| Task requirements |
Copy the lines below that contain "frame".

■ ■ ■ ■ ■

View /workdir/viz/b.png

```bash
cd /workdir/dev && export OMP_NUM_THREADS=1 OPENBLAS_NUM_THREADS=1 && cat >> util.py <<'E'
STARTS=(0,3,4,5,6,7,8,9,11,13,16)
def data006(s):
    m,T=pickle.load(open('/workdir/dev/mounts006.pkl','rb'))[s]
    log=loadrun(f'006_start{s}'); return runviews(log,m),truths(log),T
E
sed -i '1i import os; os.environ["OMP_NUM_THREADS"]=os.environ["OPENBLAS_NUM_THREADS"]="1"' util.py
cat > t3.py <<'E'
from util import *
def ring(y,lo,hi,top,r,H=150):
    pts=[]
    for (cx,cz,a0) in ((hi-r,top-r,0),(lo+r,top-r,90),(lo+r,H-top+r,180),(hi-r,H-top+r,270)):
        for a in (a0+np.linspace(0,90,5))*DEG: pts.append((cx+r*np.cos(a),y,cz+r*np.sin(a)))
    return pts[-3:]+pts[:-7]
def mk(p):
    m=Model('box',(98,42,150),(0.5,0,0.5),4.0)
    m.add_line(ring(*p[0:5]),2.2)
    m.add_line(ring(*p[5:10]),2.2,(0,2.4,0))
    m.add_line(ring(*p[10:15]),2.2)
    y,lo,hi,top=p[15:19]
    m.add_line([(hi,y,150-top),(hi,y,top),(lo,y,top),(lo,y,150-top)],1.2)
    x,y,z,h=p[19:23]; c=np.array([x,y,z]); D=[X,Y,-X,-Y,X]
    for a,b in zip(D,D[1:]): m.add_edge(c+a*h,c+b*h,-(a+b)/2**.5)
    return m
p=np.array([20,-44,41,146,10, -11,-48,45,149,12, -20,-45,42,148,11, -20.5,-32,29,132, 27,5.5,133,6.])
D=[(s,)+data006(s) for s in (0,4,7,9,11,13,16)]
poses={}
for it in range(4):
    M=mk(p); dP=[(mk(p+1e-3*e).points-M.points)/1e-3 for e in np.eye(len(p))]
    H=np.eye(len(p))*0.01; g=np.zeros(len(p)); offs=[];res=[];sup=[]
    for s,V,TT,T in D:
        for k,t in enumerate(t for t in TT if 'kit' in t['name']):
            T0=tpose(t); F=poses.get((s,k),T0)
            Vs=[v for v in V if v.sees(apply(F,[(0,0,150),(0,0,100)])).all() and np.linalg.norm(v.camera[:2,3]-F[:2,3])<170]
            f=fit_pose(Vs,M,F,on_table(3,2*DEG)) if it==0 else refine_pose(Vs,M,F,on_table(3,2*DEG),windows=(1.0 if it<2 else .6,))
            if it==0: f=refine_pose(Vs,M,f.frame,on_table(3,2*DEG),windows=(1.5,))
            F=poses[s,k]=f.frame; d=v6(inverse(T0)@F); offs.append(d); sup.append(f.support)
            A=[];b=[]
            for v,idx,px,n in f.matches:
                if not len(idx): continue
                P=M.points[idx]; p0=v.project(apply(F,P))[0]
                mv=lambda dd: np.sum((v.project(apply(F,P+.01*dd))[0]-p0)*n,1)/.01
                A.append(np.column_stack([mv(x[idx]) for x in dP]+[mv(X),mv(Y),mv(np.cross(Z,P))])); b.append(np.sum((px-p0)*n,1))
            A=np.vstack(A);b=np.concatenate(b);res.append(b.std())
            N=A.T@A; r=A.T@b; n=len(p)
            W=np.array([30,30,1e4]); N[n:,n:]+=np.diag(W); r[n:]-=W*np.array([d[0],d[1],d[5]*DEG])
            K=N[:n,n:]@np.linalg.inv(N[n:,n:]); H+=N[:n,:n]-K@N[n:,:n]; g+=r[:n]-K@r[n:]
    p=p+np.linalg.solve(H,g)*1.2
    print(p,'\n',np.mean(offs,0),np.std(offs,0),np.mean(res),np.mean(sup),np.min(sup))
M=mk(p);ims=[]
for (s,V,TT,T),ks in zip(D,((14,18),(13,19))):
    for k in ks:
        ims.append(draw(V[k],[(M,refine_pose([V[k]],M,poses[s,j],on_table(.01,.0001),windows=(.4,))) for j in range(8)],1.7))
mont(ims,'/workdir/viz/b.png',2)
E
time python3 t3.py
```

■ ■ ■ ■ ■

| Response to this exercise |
            if it==0: f=refine_pose(Vs,M,f.frame,on_table(3,2*DEG),windows=(1.5,))
            F=poses[s,k]=f.frame; d=v6(inverse(T0)@F); offs.append(d); sup.append(f.support)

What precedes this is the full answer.